I've worked in special education long enough to know that the gap between perception and reality is wide. People imagine a teacher standing at a board, giving instructions, going home at three. They don't picture the IEP meetings, the documentation, the parent calls, the hour I spent last Thursday trying to figure out why a student who was doing fine last week suddenly isn't. They don't see the way I lie awake sometimes thinking about a kid who I can tell is carrying something heavy but won't say what it is. None of that is visible. None of it is what people picture when they hear "teacher."

Whether or not I choose to engage with others about stereotypes depends on my relationship to them. If it is friends or family, I explain the realities of what modern educators face in their profession. Outside of that, I ignore the noise at this stage in my life and career. If I've learned one thing, arguing with or attempting to debate others on social platforms is a losing proposition, so I opt to ignore.

Social media can be a both a blessing and a curse. In some ways, I think it's genuinely helped. Teachers do have a platform now in a way we never used to. I've seen posts go around that show real classroom moments, the creativity, the chaos, the care, and they shift something for people who read them. There's something powerful about a teacher being able to say, in their own words and to a wide audience: this is what the work actually looks like.

But I'd be lying if I said it's made things better. Social media is also where I've watched educators get torn apart over a clip with no context. Where one difficult moment in a classroom becomes the comment section's opportunity to write off an entire profession. And there's this other thing it does that's harder to name, it creates this image of the perfect teacher. Organized. Creative. Cheerful. Classroom walls that look like a magazine spread. And real teachers, who have hard days and messy rooms and lessons that completely fall apart, can start to feel like they're doing something wrong. That's its own kind of damage.

What I think about most, though, is my students and what it actually means to be growing up inside all of this.

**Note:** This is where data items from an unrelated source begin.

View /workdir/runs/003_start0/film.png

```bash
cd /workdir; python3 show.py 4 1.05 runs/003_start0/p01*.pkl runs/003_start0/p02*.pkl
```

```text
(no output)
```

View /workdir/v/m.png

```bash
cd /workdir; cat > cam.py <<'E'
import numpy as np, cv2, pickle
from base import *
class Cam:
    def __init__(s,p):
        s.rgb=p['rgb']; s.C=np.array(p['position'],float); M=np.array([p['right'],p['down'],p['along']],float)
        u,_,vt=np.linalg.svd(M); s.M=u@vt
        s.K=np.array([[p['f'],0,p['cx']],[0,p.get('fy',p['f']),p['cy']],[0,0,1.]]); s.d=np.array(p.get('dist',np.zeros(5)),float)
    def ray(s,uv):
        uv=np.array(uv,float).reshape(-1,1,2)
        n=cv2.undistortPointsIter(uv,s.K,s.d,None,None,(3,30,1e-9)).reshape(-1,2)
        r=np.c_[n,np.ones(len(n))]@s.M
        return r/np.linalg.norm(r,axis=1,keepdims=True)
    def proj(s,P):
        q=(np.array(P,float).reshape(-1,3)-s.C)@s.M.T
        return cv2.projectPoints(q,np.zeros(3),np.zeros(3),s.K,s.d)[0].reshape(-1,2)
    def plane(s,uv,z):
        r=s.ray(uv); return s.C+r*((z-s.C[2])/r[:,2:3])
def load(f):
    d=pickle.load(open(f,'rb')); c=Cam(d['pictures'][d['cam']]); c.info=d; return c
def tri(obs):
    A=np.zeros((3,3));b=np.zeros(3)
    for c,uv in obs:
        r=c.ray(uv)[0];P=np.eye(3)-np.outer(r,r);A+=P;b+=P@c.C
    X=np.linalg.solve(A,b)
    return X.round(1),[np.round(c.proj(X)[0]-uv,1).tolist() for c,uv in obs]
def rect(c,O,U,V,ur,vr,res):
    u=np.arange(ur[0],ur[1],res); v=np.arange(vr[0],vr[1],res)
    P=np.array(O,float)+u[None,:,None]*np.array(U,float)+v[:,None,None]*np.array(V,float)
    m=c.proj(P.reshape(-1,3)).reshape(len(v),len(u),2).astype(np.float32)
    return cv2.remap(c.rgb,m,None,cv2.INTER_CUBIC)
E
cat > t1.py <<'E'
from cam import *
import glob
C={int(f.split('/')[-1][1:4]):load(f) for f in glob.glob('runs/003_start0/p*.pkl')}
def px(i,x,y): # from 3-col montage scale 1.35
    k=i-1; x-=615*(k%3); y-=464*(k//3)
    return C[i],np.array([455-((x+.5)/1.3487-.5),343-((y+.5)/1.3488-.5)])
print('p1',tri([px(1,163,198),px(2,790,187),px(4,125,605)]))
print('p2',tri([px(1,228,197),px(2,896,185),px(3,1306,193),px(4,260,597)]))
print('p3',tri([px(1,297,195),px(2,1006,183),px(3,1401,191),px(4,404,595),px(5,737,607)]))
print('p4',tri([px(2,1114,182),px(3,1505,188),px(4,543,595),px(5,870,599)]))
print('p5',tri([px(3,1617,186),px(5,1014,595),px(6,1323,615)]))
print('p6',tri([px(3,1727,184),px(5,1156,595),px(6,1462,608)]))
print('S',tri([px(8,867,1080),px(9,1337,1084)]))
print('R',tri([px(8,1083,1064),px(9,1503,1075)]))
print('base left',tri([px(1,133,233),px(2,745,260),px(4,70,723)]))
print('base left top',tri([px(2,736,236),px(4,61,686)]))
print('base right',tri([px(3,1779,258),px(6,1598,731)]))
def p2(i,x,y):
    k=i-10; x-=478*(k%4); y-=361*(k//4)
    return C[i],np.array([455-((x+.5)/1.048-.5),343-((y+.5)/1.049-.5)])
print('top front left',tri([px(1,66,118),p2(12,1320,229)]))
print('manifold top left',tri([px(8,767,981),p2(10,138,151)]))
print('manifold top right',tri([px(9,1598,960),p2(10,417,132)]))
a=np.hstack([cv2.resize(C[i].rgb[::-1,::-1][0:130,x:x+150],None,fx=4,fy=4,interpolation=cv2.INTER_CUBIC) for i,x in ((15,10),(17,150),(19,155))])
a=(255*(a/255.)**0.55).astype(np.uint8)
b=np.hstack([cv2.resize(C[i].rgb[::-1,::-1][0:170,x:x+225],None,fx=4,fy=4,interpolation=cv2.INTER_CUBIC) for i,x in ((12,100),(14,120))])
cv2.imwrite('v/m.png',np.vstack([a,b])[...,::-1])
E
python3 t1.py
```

It is common to have students struggle to stay awake in class because they have been scrolling their social media accounts all night. My school has had situations in the past couple of years where students are following TikTok trends and vandalizing school property all in the pursuit of clicks and likes. I have listened to and read work by Jonathan Haidt where he sheds light on the impact of social media to youths. There is a lot of be concerned about.

I do think about it a lot. These students are breathing inside something that never fully turns off, and we're still sometimes acting like we can teach around it. Like if we just get the lesson right, the rest doesn't matter. It does.

The academic piece is challenging enough on its own. I notice how hard it is for some of my students to stay with something that doesn't immediately resolve. Reading a longer text. Sitting with a problem that doesn't have a quick answer. Writing multiple drafts of something. These things require a kind of patience that has to be built deliberately now, because almost everything else in their day is designed to move fast and give instant feedback. I don't think my students are less capable. I think they need me to be more intentional about helping them build that stamina.

But the deeper work, the social-emotional piece, is where I feel the weight of it most. My students are surrounded by comparison all day long. Bodies, friendships, popularity, success. All of it is visible, all of it is ranked, all of it is available the moment they pick up their phone. For students who are already navigating learning differences, social challenges, or difficult home situations, that environment is a lot to carry into a classroom.

What I keep coming back to is this: I can't teach as if their online lives are separate from their school lives. They're not. They never are. And part of my job, part of what it means to actually show up for these kids, is helping them learn how to exist in that world with some sense of themselves intact. How to slow down. How to question what they're seeing. How to treat people on a screen the way they'd want to be treated in the room. How to know that their worth doesn't live in a number of likes or follower count.

I don't have a clean conclusion to any of this. Teaching never really offers those. What I have is another week ahead of me, a caseload I care about, and a clearer sense that the work, all of it, the visible parts and the invisible ones still matters. Even when it's exhausting. Even when I'm still trying to figure out the right thing to say when someone wants to insert an erroneous stereotype.

Maybe especially then.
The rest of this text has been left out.